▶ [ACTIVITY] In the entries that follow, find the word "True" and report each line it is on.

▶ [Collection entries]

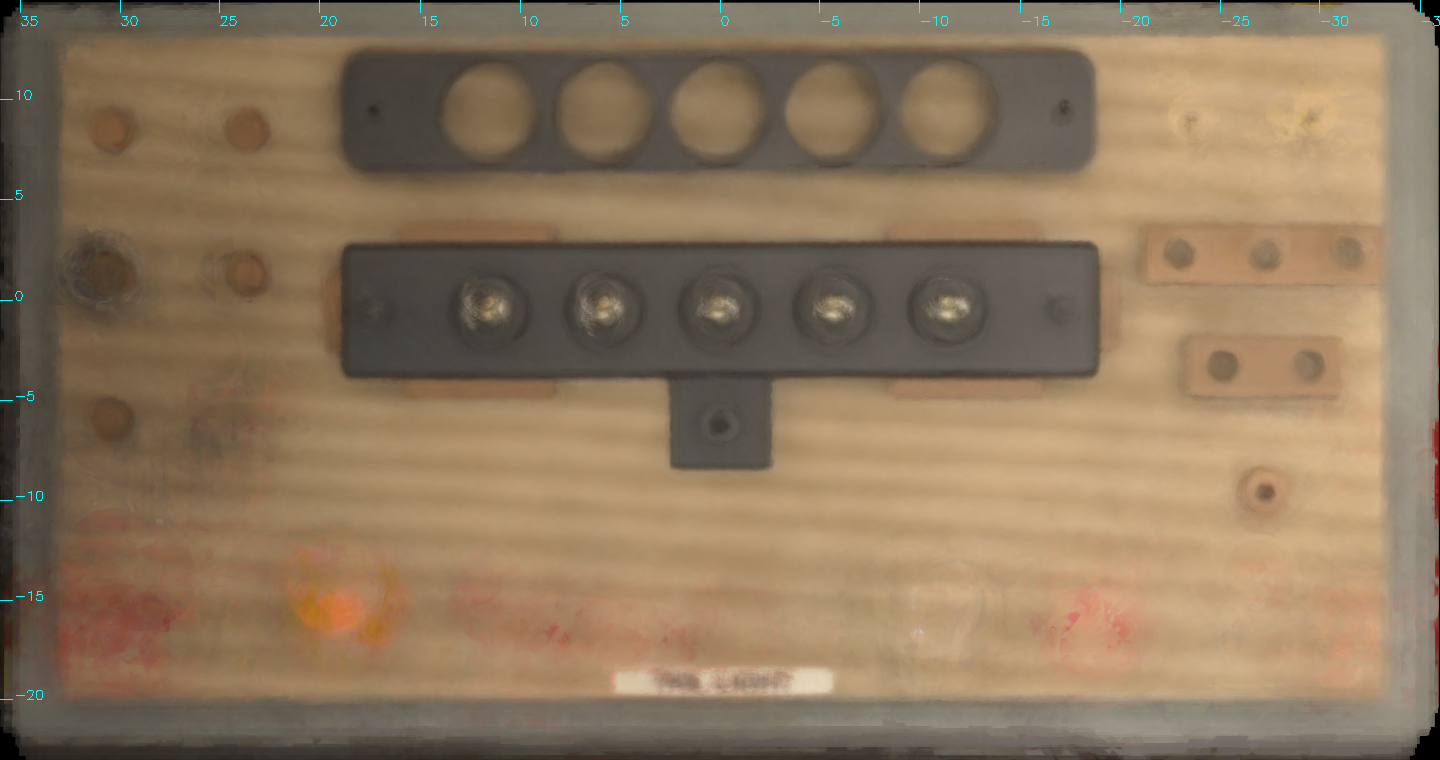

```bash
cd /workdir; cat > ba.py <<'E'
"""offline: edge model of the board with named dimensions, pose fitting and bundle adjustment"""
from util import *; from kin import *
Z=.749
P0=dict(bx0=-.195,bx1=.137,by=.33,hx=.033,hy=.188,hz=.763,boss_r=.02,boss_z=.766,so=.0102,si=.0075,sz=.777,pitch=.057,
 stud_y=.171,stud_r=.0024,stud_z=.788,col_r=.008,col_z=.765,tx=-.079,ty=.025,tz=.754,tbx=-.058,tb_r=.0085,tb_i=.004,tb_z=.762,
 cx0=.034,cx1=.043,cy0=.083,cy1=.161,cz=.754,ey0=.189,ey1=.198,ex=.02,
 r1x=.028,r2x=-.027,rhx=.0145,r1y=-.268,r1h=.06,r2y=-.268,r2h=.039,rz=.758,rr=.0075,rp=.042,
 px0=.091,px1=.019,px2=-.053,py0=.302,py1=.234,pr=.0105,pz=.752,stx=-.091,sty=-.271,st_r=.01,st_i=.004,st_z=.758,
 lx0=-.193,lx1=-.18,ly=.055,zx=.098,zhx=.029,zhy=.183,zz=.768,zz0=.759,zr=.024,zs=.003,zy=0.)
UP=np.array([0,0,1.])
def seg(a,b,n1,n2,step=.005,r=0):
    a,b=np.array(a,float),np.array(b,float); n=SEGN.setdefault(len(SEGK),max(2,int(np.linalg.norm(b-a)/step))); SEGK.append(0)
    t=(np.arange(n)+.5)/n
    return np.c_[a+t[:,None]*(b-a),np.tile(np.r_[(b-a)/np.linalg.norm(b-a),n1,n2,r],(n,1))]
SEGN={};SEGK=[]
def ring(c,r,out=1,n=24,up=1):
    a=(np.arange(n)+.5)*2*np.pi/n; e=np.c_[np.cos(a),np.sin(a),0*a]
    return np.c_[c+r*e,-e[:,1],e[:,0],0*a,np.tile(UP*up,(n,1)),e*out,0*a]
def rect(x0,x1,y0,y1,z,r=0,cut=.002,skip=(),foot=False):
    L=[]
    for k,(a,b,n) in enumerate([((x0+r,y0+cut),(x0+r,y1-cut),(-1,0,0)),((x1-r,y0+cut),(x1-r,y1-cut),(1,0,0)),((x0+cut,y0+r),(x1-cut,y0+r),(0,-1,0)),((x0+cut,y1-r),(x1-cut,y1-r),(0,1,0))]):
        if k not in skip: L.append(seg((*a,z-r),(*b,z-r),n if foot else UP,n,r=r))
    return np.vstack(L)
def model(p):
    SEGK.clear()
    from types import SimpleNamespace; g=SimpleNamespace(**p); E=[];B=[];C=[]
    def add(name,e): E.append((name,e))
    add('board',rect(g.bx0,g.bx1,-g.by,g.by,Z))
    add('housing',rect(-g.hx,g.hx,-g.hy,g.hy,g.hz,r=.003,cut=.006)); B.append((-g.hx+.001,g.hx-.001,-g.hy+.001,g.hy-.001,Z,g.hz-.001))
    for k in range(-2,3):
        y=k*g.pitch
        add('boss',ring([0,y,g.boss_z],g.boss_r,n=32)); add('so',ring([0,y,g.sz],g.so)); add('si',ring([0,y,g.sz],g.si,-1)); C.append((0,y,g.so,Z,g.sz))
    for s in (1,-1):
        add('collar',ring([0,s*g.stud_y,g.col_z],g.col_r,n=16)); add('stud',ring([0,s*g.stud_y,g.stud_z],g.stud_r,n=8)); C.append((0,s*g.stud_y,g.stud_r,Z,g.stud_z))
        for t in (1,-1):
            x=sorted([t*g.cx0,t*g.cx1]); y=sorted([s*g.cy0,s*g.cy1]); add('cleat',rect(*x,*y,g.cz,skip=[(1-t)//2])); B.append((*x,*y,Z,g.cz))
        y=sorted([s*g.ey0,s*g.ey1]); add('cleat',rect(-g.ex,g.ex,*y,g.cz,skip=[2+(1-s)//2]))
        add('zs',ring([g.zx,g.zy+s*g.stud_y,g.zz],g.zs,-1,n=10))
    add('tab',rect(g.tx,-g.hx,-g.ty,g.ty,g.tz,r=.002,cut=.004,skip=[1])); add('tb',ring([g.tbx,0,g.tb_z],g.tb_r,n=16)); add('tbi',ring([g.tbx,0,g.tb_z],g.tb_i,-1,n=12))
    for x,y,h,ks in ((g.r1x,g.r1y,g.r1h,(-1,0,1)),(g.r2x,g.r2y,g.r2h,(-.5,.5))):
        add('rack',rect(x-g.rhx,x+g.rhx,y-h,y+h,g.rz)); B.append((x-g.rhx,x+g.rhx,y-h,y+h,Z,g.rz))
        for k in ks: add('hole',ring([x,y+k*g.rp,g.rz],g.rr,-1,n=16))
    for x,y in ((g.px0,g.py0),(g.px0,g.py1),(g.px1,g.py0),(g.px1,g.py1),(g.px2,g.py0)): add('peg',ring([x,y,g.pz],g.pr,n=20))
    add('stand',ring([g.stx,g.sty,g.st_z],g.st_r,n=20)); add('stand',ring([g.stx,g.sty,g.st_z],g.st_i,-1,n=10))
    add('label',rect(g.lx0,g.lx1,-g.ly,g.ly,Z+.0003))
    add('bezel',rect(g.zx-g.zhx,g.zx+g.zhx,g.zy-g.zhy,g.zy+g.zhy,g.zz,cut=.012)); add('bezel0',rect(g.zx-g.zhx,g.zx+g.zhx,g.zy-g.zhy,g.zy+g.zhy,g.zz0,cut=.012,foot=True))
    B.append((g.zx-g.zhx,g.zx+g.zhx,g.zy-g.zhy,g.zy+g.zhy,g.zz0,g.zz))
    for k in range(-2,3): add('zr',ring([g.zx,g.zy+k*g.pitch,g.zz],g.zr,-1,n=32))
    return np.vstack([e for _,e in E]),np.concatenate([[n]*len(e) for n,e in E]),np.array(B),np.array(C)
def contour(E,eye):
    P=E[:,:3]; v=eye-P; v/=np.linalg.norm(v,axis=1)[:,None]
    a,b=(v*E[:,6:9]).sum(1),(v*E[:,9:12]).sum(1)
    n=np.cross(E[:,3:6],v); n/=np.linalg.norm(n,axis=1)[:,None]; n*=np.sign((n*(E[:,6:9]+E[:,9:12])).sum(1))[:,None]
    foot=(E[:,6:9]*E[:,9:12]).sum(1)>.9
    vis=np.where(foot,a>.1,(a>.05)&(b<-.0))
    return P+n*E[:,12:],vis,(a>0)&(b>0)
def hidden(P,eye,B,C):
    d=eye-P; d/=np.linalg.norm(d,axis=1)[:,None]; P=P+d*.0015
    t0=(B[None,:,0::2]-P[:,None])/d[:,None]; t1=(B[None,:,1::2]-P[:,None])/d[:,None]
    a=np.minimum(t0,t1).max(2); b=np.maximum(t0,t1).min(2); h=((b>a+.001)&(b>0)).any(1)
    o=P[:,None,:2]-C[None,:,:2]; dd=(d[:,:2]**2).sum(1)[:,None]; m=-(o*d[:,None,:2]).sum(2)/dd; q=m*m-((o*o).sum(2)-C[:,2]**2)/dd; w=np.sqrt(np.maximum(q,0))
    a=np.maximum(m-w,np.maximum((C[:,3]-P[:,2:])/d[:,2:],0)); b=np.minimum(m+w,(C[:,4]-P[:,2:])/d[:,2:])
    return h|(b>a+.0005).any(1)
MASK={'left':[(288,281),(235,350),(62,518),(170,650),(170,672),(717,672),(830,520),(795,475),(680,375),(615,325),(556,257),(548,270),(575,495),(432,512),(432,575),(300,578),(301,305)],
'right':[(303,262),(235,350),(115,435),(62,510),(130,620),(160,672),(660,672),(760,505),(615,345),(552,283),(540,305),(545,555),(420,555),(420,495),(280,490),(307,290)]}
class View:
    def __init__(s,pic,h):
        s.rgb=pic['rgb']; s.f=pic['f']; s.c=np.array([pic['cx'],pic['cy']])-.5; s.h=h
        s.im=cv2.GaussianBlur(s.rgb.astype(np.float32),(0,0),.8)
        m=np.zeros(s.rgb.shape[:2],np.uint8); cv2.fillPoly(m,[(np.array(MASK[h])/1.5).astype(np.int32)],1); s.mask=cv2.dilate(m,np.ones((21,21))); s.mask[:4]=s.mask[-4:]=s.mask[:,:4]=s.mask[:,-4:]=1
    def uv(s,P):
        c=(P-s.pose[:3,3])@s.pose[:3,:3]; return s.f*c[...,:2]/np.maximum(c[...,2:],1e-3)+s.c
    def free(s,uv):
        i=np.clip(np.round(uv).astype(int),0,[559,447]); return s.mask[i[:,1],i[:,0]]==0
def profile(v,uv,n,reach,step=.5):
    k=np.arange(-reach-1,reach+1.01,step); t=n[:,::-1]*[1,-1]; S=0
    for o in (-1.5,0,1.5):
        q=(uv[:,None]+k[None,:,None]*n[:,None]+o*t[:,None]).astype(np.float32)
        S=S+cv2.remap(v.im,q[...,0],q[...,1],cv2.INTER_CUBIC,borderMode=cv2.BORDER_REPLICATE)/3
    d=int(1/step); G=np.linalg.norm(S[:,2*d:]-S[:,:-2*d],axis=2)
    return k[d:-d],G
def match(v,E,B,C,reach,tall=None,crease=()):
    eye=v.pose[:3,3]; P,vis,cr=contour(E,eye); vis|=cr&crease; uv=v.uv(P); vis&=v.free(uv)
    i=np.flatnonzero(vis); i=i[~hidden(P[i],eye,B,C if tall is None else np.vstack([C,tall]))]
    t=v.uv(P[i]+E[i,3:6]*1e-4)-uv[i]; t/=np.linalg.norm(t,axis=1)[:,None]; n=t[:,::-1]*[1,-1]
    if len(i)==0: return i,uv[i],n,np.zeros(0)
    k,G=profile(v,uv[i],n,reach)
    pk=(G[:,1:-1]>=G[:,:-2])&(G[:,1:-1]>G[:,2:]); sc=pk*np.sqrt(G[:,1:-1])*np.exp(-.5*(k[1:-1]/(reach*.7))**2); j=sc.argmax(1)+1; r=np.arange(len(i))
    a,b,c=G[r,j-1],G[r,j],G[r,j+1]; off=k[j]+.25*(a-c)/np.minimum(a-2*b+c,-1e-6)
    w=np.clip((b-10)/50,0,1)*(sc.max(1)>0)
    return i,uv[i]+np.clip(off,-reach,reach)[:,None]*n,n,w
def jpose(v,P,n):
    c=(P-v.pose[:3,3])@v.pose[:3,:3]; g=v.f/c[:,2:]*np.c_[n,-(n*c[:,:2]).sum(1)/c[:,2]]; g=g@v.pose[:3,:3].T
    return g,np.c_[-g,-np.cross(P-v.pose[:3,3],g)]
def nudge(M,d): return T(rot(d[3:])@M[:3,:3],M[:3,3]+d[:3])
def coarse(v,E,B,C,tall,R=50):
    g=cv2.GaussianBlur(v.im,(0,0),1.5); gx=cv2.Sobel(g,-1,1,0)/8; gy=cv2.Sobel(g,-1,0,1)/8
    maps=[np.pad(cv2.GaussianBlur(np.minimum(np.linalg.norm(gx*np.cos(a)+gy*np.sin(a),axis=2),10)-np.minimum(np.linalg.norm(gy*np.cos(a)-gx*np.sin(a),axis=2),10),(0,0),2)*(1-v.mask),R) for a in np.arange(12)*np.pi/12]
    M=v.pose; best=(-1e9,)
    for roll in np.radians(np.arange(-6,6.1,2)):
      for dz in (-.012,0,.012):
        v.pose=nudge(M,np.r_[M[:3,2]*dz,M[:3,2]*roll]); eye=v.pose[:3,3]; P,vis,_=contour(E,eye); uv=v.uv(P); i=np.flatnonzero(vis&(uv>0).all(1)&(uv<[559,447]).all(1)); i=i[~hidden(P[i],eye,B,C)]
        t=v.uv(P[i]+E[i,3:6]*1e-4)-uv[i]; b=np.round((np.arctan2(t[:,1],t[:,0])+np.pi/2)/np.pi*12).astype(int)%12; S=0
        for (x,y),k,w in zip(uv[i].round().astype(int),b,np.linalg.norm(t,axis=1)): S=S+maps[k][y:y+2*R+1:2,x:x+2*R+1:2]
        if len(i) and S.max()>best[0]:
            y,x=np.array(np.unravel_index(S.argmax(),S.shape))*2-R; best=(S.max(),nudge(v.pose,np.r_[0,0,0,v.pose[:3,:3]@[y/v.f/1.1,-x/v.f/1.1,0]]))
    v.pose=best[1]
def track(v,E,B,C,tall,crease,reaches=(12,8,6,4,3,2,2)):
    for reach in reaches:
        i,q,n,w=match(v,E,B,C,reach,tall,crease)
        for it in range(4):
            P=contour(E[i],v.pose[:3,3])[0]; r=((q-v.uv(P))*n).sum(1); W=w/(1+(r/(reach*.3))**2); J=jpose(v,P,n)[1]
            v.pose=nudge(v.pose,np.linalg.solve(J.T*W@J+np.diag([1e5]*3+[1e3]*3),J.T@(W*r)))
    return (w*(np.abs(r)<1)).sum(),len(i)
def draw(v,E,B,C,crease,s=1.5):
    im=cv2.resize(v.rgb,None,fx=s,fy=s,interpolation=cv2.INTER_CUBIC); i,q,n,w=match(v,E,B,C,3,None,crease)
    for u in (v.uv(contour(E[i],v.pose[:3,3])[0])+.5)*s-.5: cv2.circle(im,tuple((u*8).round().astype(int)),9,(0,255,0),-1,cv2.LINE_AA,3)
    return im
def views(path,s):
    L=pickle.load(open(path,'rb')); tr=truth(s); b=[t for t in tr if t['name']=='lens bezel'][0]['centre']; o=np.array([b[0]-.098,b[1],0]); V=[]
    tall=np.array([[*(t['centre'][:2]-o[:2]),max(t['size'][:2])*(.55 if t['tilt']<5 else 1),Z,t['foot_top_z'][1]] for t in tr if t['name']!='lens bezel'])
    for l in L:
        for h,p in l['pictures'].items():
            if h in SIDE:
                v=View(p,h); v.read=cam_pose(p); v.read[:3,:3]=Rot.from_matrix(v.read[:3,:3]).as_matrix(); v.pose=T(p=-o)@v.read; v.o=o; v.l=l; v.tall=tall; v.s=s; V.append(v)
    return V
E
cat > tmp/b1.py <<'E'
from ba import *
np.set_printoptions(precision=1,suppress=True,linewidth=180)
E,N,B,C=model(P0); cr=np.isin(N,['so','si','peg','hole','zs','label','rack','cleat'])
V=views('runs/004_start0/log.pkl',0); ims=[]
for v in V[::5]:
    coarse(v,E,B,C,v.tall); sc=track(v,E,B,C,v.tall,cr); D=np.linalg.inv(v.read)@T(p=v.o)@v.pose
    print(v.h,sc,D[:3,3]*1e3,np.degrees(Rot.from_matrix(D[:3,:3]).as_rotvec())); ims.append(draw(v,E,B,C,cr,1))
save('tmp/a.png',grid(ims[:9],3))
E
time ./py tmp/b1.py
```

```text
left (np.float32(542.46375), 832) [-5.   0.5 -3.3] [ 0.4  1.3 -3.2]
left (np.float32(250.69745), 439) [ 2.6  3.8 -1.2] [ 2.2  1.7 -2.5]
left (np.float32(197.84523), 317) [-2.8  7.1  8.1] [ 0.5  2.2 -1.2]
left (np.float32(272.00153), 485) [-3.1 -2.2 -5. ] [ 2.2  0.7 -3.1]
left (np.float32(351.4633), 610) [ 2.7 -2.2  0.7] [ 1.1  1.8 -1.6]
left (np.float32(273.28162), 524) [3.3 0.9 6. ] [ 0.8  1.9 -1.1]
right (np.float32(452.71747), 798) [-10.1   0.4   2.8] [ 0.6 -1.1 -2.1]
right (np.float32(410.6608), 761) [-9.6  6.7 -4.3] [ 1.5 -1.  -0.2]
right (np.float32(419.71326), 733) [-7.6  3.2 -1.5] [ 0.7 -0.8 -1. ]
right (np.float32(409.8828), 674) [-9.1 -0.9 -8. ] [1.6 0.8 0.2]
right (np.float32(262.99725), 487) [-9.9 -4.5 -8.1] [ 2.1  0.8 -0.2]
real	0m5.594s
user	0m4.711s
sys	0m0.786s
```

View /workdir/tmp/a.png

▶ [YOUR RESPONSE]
    add('bezel',rect(g.zx-g.zhx,g.zx+g.zhx,g.zy-g.zhy,g.zy+g.zhy,g.zz,cut=.012)); add('bezel0',rect(g.zx-g.zhx,g.zx+g.zhx,g.zy-g.zhy,g.zy+g.zhy,g.zz0,cut=.012,foot=True))
np.set_printoptions(precision=1,suppress=True,linewidth=180)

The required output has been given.